What is Coast FIRE?​

Want to know if you’re on track to retire comfortably without saving another dollar? That’s exactly what calculating your Coast FIRE number tells you. Coast FIRE (Financial Independence Retire Early) is the point where your current savings will grow to cover your retirement needs, even if you stop contributing today.

Understanding how to calculate Coast FIRE empowers you to make informed decisions about your career, lifestyle, and financial future. Whether you’re considering a career change, planning to work part-time, or simply want to verify your progress, mastering this calculation is essential for anyone pursuing financial independence.

In this comprehensive guide, we’ll walk you through the exact steps to calculate your Coast FIRE number, explain the underlying formula, and provide real-world examples to help you apply this knowledge to your own situation.

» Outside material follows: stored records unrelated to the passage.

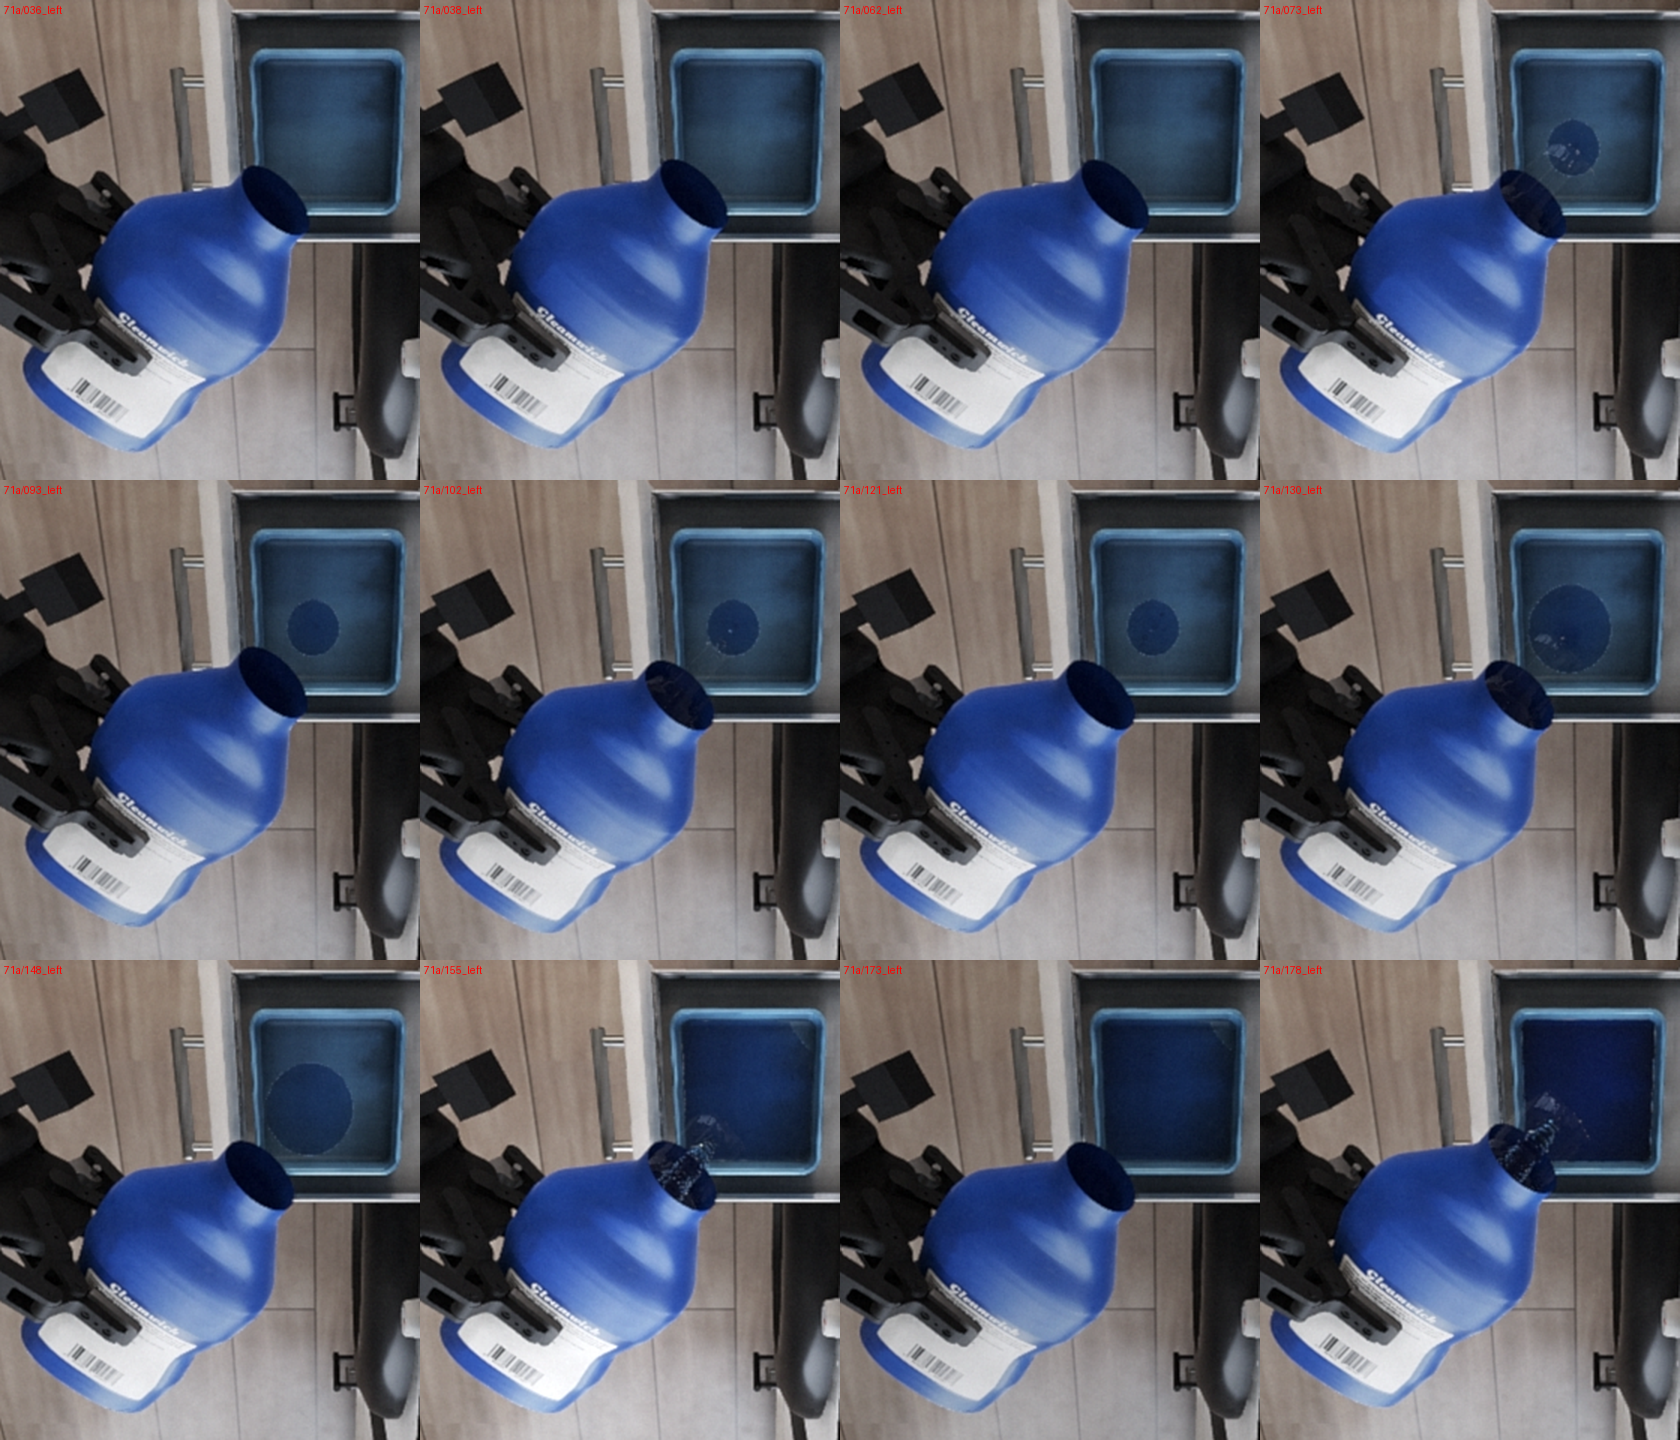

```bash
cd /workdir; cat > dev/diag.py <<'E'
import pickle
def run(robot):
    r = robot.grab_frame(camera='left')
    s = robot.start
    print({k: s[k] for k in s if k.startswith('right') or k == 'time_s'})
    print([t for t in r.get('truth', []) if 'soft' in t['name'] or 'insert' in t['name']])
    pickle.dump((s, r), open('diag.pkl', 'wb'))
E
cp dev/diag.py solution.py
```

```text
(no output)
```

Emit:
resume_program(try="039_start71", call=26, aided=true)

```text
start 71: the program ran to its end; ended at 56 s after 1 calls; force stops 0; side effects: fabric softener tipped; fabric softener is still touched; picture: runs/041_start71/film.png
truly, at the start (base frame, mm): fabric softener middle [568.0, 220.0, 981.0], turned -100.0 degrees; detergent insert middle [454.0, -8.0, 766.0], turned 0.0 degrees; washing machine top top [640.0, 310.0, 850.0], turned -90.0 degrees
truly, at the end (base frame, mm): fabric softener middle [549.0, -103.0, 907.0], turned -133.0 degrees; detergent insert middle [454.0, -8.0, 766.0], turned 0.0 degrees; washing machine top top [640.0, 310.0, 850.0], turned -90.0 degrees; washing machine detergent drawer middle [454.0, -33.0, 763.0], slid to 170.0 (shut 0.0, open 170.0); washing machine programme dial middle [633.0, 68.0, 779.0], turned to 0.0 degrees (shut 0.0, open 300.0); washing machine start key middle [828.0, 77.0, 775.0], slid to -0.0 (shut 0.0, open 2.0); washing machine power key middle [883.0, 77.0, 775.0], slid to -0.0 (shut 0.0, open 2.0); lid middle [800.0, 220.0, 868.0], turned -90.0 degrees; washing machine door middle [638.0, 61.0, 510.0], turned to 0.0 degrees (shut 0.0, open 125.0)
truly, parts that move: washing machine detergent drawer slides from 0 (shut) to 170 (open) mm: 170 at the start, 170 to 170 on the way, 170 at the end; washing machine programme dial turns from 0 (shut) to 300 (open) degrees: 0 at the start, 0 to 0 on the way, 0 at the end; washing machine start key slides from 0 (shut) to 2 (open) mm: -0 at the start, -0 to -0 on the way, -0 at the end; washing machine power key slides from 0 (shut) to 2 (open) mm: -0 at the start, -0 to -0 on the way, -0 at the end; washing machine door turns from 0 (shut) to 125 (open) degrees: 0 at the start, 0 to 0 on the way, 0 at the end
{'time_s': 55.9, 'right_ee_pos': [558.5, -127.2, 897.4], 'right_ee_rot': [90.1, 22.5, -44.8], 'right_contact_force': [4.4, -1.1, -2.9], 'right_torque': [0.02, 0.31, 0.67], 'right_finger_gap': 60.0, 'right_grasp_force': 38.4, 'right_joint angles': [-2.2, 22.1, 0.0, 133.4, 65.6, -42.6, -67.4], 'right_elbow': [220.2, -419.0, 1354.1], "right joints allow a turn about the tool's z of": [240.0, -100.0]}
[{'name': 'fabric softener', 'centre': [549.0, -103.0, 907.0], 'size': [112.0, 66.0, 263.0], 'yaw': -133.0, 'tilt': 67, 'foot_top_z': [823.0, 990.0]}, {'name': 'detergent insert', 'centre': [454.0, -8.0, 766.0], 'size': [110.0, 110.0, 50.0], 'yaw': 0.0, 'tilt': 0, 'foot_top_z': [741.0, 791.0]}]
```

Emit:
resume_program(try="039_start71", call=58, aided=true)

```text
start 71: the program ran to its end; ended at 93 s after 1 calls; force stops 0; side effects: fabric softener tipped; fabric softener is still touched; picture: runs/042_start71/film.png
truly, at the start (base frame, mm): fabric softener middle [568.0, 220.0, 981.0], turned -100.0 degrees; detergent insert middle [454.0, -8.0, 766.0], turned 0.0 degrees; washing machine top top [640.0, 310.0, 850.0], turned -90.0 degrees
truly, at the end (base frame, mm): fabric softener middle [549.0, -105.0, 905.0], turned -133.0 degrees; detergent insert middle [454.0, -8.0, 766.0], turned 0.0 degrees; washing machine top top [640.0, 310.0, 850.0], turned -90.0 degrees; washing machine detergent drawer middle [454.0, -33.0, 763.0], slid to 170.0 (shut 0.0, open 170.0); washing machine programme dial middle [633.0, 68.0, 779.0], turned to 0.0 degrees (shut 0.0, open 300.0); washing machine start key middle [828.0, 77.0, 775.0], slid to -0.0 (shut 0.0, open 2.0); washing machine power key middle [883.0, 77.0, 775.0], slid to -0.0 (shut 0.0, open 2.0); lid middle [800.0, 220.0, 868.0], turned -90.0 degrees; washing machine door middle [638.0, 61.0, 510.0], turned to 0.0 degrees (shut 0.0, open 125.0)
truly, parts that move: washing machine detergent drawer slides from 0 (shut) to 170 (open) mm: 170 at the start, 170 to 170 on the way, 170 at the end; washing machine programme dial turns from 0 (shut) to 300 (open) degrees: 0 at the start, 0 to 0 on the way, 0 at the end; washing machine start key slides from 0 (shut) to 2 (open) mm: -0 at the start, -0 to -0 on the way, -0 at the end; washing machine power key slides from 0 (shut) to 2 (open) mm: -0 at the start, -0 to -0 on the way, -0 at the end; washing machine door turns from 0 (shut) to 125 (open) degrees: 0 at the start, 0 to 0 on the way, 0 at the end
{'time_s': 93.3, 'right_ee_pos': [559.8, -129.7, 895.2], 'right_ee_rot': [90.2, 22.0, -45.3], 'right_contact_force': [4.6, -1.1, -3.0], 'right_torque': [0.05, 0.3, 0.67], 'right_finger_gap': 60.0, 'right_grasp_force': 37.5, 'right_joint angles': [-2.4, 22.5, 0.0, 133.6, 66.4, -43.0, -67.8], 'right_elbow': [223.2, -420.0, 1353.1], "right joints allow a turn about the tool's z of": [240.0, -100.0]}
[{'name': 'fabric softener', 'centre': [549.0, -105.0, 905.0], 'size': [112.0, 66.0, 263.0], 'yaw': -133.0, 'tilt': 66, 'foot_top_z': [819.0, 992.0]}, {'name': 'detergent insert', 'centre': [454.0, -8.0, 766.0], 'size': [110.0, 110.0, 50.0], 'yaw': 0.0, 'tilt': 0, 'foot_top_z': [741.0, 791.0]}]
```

How to Calculate Coast FIRE: 6 Steps​

Step 1: Determine Your Retirement Age and Annual Spending​

The foundation of any Coast FIRE calculation starts with two critical numbers: when you plan to retire and how much you’ll spend annually in retirement.

Retirement Age: Choose your target retirement age. Most people use 65, but you can select any age that aligns with your goals. The earlier you plan to retire, the more you’ll need to save.

Annual Spending: Estimate your yearly expenses in retirement. Be realistic and include housing, healthcare, food, transportation, and leisure activities. A common approach is to use 70-80% of your current spending, adjusted for inflation.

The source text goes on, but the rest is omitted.